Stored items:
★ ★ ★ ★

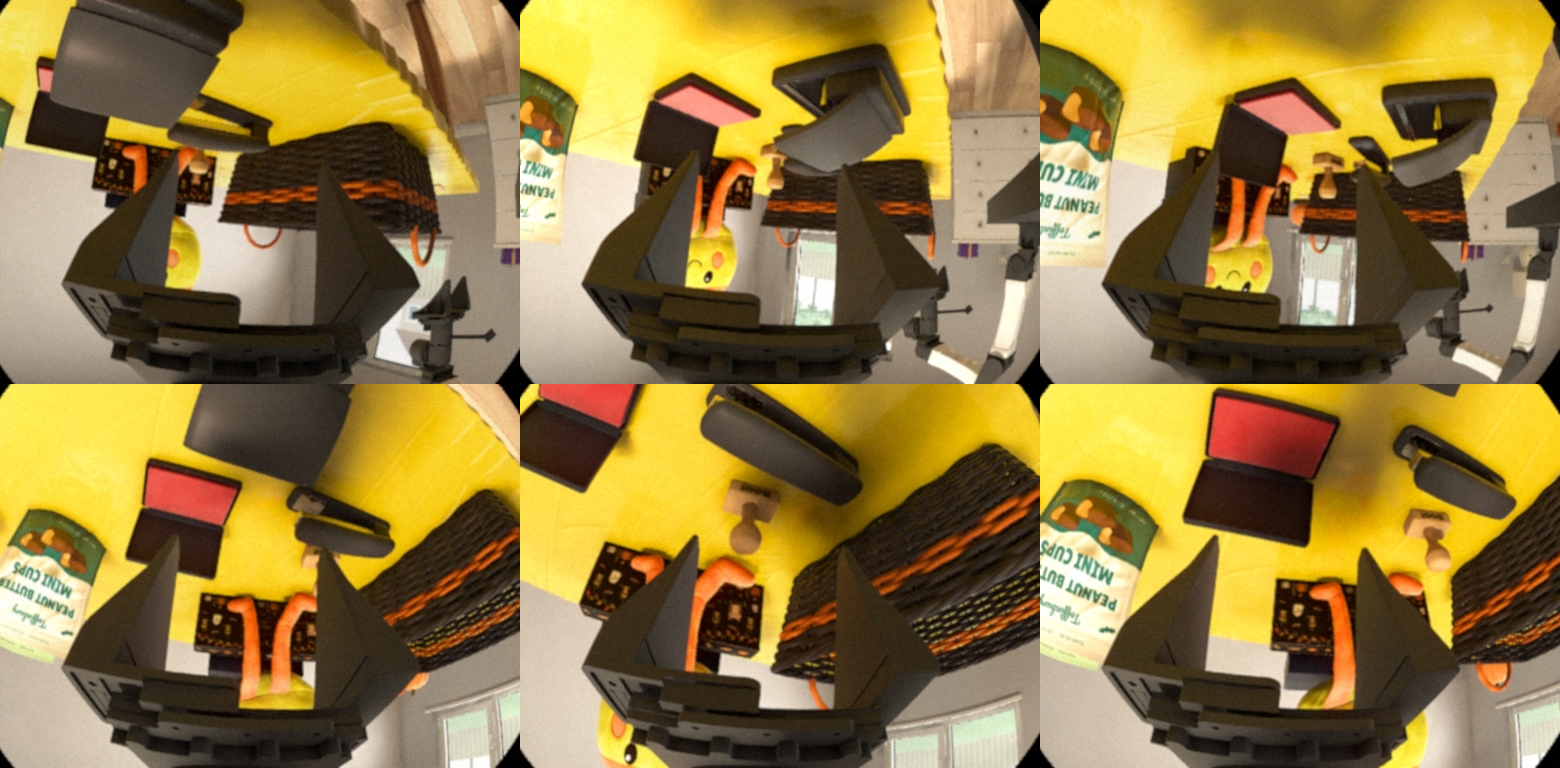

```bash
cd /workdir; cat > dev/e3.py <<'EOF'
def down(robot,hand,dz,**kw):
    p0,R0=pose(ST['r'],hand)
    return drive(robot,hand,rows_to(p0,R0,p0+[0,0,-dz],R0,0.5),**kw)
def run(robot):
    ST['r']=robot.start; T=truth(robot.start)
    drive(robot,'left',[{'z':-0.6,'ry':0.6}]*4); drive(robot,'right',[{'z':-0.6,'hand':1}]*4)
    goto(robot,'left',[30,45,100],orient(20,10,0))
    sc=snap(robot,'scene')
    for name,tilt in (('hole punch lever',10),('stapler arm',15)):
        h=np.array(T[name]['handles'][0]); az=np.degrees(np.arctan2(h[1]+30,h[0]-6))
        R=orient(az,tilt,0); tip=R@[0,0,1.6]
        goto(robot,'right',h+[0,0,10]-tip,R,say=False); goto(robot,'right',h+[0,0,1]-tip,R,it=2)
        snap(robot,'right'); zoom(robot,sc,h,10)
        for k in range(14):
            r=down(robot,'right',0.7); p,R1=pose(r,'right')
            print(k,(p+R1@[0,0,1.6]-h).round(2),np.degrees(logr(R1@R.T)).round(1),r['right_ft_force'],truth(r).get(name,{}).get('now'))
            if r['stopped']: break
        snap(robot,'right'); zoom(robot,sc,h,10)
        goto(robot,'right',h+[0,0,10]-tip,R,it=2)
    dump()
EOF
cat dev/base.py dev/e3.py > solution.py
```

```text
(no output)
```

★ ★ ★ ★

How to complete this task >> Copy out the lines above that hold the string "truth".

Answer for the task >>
    ST['r']=robot.start; T=truth(robot.start)
            print(k,(p+R1@[0,0,1.6]-h).round(2),np.degrees(logr(R1@R.T)).round(1),r['right_ft_force'],truth(r).get(name,{}).get('now'))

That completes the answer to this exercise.